“SOZA, thank you that you are/For buying me a new car/For all the good times/For being fine,” sings the alternative band Chiki liki tu-a in one of the world’s few hits dedicated to a collective rights’ organisation.
But mocking the Slovak Performing and Mechanical Rights Society (SOZA) has recently become a mainstream activity in no way limited to underground artists dissatisfied with not getting their share of extracted royalty money.
Asking villages to pay royalties for kindergarteners singing at Christmas parties and Mother’s Day celebrations is obviously something that doesn’t earn you much sympathy – especially when it’s folk songs with no known authors that the children are singing.
Not all the criticism is justified. The protection of musicians’ rights is important, especially in a country that is not able to generate much revenue for its artists. The current legislation may have its flaws but the general principles have their logic.
Small children are cute, but they too have to be regulated. Just think of all the corporations and politicians that use them for promotion. And some of the municipalities involved in the current debate probably did not do all their paperwork right.

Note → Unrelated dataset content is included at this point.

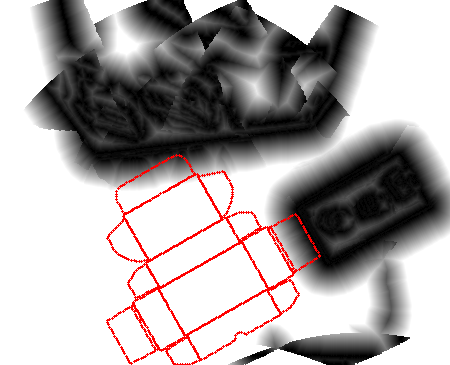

It is also true that the state collects much more money, often with greater arrogance, and uses it much less wisely and only rarely suffers this much disdain.
Nonetheless, the PR disaster for SOZA is deserved. SOZA’s rules lack transparency in how much it is to be paid and how much it distributes to artists. It rarely listens to the cries of organisers who give room to alternative artists, make little or no money, and still have to pay.
And as the recent outcries illustrate, the organisation tends to go over the line by asking for money even when they have no right to do so. And also by trying to trick people into thinking SOZA has a right to issue fines.
The recently deceased Robin Gibb of the Bee Gees, who also was president of the International Confederation of Societies of Authors and Composers, may have been right that we are “living in a world of fools”.
But if you treat people that way, you cannot be surprised when their love for you is not too deep.